For the older techies, how was life like before scrum?
The defining bad characteristic of waterfall is getting stuck doing a lot of planning and then the plans and schedule don’t change or take customer feedback into account. This doesn’t have to happen but it can and does.
The defining bad characteristic of agile is getting stuck with a lot of half-baked code programmers have their egos invested in, before requirements are fully understood. This doesn’t have to happen either, but it does.
One thing I like about waterfall is having the goals and roadmap defined, so everyone has the big picture. The goals and map might change but everyone sees the changes. In the agile/scrum projects I’ve worked on many didn’t have clear goals, map, or a shared vision, the “conceptual integrity” Brooks writes about. Cards with user stories doled out in sprints aren’t a big picture.
One thing I like about agile is acknowledging up-front that generating complete and unambiguous requirements in advance is impossible for any non-trivial project. Requirements will evolve from feedback and collaboration and discovery. But without a shared vision of some kind it’s just a jazz odyssey, to paraphrase from Spinal Tap.
I started before open spaces... so work life was quite different back then. But yet, it doesnt really matter. In the end there’s what you need to do. And different levels of involvement from managers and co-workers.
People were perhaps more chilled...
For projects too large to take on yourself, there would a be a project manager would would pull everyone together, talk about what needed done, plan it out, and you'd do your part, with the PM checking in on everyone, coordinating meetings, and making sure everyone was on schedule.

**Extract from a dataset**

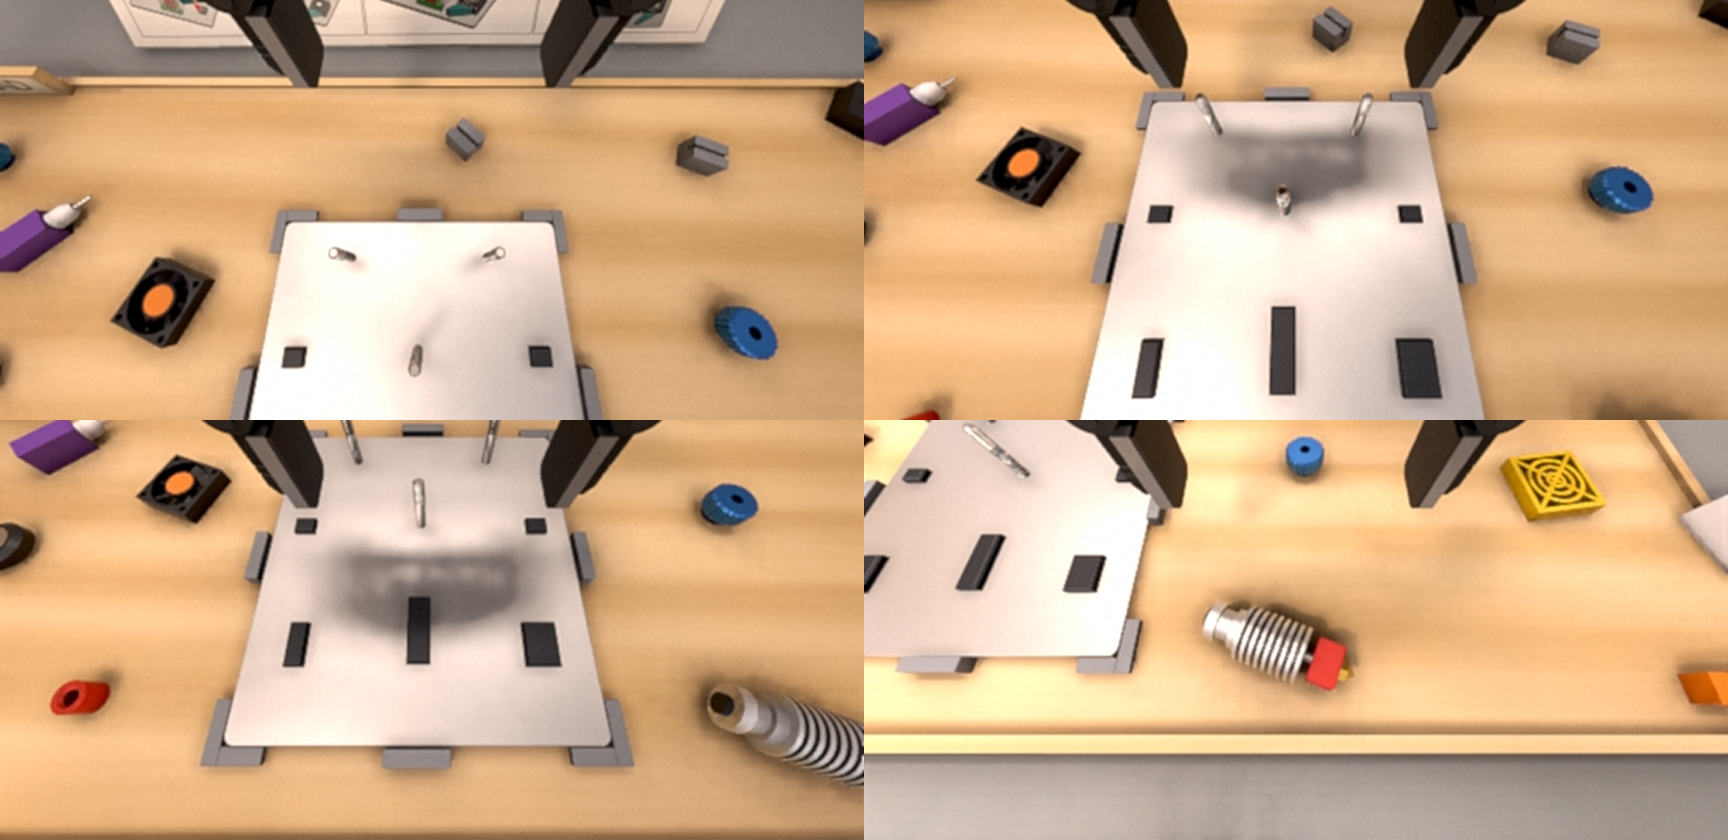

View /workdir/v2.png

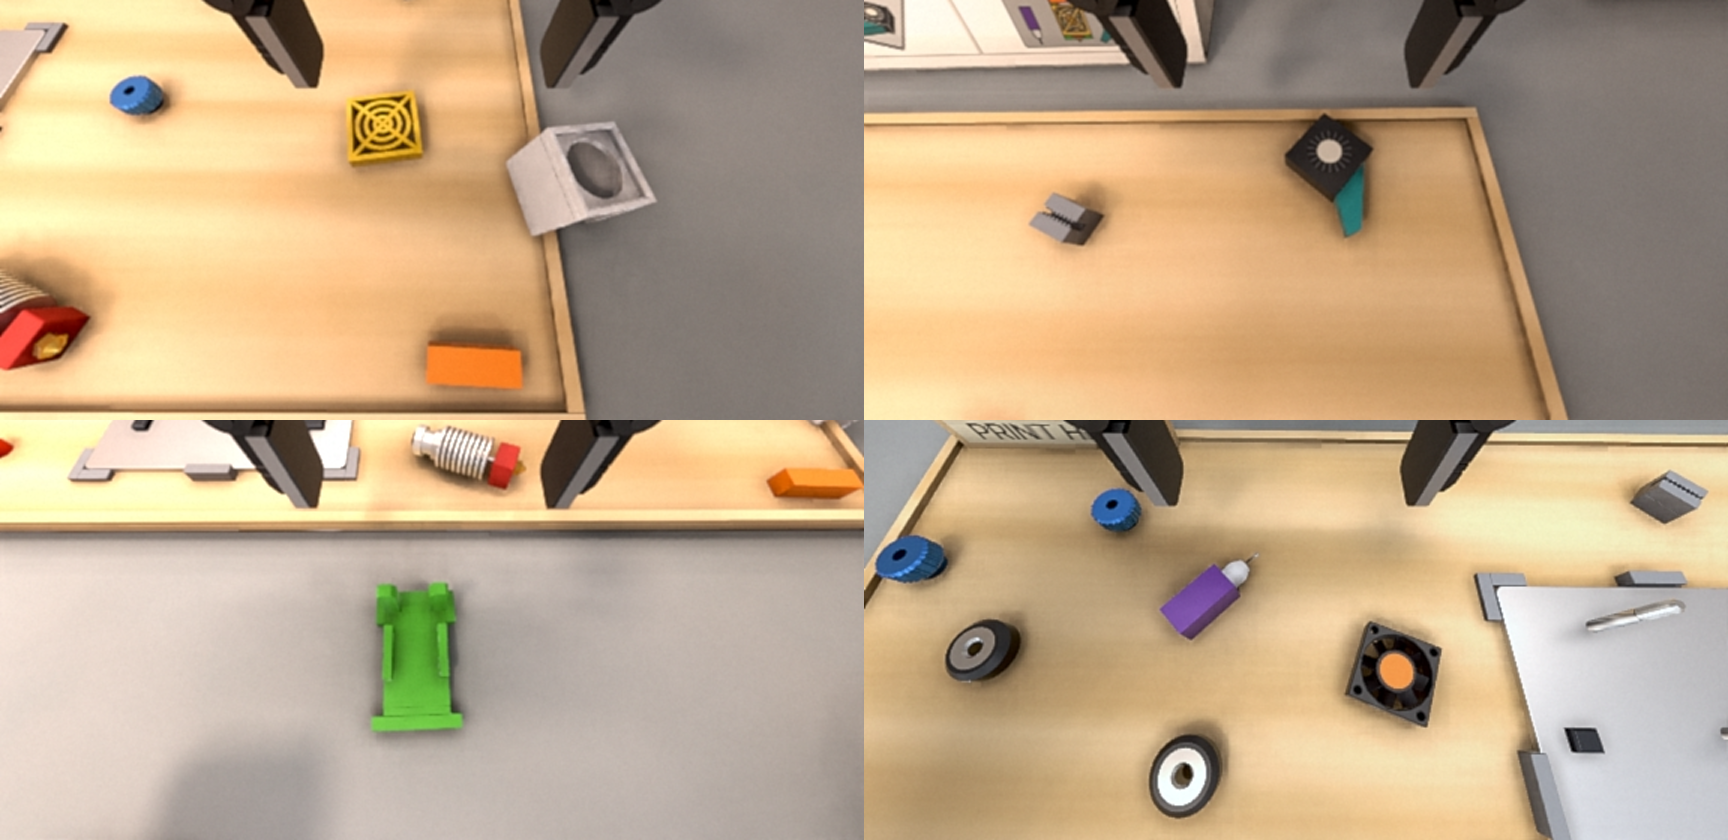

That is really where Agile came from - breaking down those knowledge silos, sharing responsibilities, and trying to deliver progress in small chunks vs. 6-12 month projects that would waste an entire year if you got off-track.
Basically, there has always been some (project) management overhead that you need to pay lip service to. The trick is not to take it too seriously, you can play along with it, provide updates here and there... but still just do what you think is right, in the order you think is best.